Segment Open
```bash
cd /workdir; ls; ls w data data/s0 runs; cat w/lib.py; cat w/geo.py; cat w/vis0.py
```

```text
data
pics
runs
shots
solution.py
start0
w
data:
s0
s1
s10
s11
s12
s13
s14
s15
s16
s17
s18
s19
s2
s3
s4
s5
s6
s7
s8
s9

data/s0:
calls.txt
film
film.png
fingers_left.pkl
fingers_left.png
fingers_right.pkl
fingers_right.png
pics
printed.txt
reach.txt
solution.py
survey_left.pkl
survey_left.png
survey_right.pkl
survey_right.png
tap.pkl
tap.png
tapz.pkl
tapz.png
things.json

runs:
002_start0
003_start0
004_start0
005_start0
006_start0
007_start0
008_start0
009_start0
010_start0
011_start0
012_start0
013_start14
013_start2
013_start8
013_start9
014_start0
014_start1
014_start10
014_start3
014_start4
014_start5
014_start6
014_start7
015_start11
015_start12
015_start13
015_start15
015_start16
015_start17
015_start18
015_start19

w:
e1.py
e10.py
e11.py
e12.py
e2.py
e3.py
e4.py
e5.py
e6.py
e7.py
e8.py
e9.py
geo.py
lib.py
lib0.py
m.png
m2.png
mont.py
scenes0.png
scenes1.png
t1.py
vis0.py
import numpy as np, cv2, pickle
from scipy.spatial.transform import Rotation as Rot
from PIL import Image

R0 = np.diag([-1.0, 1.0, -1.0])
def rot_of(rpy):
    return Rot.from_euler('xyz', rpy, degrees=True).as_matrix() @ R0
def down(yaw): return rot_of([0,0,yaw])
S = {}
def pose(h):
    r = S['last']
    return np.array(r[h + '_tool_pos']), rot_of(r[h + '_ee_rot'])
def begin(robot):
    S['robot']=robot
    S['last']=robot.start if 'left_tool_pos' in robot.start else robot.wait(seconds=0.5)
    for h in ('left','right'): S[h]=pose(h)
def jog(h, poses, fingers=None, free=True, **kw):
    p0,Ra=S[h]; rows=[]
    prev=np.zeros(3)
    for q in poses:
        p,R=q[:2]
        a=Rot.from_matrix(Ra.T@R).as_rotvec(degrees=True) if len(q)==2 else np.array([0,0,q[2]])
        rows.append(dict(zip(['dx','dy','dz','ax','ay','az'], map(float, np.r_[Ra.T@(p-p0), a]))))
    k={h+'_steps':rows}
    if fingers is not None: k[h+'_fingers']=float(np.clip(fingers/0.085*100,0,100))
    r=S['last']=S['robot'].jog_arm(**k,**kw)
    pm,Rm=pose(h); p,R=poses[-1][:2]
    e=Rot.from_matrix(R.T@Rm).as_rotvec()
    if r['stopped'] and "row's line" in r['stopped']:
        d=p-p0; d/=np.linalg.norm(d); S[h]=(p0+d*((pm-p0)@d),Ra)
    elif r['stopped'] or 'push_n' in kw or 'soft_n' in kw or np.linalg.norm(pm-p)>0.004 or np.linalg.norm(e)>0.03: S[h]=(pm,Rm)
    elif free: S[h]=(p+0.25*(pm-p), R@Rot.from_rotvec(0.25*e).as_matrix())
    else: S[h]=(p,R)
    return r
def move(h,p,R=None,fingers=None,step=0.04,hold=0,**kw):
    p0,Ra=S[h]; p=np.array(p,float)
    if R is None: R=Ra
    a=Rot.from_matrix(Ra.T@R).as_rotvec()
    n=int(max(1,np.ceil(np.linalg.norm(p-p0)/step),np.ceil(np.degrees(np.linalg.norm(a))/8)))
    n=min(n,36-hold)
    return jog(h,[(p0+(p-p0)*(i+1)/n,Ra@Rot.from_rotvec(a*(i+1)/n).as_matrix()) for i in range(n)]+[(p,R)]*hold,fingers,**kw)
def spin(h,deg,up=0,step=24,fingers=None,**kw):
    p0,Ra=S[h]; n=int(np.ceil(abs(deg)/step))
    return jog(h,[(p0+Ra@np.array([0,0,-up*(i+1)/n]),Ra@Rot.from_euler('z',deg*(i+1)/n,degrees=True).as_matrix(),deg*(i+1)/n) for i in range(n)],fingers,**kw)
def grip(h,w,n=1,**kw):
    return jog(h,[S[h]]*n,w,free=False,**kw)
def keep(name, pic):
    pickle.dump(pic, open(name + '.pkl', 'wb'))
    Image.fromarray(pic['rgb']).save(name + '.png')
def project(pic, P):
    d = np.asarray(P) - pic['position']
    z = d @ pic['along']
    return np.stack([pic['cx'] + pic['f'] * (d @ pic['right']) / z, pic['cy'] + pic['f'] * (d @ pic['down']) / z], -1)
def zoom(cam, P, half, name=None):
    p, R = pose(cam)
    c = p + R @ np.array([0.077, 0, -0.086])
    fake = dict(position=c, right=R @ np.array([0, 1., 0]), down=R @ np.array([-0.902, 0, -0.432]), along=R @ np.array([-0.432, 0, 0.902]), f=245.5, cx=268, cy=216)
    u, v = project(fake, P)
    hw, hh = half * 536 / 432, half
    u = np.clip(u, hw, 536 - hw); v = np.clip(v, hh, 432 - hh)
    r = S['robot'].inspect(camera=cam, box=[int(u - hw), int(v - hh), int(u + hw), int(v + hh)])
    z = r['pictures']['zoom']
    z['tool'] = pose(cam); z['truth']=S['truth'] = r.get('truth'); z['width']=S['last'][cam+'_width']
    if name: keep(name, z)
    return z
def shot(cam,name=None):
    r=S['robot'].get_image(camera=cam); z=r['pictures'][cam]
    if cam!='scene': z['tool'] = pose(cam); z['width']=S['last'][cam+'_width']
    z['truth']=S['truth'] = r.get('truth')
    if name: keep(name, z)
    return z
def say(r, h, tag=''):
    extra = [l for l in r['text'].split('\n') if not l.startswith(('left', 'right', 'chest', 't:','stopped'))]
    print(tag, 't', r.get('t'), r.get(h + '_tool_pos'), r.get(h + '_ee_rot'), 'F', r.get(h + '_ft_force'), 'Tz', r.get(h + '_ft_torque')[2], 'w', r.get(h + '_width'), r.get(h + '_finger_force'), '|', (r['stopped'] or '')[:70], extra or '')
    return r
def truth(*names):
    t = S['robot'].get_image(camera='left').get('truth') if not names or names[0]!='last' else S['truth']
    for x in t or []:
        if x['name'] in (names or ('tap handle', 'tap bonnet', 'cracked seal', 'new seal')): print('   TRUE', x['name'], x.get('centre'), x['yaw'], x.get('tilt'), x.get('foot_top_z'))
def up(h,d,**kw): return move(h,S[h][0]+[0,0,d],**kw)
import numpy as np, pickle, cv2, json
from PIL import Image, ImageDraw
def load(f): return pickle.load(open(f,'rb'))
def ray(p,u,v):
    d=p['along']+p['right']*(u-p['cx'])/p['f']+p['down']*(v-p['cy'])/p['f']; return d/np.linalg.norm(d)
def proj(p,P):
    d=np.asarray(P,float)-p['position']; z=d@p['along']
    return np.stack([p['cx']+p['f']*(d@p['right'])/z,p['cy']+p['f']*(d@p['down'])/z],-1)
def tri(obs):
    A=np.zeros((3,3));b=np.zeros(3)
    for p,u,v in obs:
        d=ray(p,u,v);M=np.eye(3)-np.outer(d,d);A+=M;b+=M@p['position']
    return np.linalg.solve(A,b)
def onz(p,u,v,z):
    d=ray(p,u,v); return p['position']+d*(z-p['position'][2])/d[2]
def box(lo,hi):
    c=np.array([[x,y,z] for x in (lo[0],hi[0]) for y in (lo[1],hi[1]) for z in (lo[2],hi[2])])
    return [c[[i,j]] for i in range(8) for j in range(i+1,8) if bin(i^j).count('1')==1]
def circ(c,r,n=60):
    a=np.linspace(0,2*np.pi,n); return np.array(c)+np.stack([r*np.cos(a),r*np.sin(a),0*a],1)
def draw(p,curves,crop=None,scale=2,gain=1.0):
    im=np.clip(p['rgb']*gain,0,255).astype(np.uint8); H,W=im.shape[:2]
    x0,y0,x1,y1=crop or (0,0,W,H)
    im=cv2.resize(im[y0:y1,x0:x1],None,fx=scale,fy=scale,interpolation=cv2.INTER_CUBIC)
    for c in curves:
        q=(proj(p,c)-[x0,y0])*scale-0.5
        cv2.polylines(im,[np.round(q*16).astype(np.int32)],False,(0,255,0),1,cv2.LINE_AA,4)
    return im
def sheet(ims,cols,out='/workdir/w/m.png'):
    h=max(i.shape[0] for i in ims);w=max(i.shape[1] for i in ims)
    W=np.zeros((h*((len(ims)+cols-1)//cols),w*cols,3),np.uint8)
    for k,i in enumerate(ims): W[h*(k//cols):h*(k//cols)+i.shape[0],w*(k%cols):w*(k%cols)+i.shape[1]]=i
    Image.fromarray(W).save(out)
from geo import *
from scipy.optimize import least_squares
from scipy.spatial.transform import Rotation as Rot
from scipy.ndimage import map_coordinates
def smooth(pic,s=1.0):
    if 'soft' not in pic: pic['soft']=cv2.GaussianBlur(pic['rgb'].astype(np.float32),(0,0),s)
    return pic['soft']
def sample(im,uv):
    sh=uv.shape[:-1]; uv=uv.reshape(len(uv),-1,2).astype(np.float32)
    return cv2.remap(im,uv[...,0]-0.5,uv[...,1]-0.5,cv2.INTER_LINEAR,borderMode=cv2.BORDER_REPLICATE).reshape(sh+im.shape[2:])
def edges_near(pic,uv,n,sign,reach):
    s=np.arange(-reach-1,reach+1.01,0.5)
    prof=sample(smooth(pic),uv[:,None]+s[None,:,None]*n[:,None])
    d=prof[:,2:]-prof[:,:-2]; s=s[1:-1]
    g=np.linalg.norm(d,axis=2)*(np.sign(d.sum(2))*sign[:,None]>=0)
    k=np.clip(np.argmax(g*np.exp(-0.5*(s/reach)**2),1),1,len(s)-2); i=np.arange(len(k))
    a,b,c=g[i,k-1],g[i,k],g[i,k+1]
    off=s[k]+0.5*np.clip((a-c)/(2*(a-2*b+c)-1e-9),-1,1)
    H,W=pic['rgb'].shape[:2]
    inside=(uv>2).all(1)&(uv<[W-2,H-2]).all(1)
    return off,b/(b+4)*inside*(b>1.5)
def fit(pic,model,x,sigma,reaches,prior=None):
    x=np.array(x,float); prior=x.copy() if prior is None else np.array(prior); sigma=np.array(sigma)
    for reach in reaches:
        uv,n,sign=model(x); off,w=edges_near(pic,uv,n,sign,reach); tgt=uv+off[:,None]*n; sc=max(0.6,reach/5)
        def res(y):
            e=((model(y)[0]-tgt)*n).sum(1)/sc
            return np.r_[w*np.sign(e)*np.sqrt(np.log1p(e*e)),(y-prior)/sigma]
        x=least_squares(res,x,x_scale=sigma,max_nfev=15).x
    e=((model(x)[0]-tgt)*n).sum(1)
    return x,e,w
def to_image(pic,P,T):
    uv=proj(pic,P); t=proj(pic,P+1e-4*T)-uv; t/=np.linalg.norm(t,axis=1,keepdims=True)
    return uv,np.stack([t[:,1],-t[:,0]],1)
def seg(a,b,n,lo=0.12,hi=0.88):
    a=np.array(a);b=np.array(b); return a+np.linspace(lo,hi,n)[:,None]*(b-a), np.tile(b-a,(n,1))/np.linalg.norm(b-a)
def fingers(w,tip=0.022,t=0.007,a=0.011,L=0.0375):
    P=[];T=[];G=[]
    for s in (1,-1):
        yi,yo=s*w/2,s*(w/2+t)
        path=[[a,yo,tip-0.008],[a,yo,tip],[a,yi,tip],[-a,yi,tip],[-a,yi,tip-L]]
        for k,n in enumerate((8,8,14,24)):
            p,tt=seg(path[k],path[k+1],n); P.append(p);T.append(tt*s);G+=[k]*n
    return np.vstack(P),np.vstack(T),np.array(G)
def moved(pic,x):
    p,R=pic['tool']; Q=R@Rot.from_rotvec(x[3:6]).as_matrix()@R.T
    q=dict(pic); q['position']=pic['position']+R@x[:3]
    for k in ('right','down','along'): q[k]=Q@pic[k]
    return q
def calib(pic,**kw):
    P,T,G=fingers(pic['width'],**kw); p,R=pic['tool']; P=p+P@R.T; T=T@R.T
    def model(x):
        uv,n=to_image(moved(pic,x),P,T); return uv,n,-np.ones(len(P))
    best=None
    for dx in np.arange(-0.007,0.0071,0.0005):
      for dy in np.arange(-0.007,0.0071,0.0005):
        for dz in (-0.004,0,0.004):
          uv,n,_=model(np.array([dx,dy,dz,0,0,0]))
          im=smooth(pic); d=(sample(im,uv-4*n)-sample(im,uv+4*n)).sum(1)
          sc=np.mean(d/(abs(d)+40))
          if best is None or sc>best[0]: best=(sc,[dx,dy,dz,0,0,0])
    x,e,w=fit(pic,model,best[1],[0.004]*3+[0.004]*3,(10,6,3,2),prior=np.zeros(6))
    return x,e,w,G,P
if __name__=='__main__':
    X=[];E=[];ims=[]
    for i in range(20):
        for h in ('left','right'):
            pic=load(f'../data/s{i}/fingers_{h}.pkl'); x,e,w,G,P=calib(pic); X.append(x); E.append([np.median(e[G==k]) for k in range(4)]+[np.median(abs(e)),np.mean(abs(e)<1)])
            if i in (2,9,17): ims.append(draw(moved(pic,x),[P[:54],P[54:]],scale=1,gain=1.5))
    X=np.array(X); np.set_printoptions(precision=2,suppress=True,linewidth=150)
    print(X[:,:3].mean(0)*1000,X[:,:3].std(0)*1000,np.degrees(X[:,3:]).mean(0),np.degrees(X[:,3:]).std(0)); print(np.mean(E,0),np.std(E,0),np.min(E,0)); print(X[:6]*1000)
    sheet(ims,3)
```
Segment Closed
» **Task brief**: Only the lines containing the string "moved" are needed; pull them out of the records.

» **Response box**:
def moved(pic,x):
        uv,n=to_image(moved(pic,x),P,T); return uv,n,-np.ones(len(P))
            if i in (2,9,17): ims.append(draw(moved(pic,x),[P[:54],P[54:]],scale=1,gain=1.5))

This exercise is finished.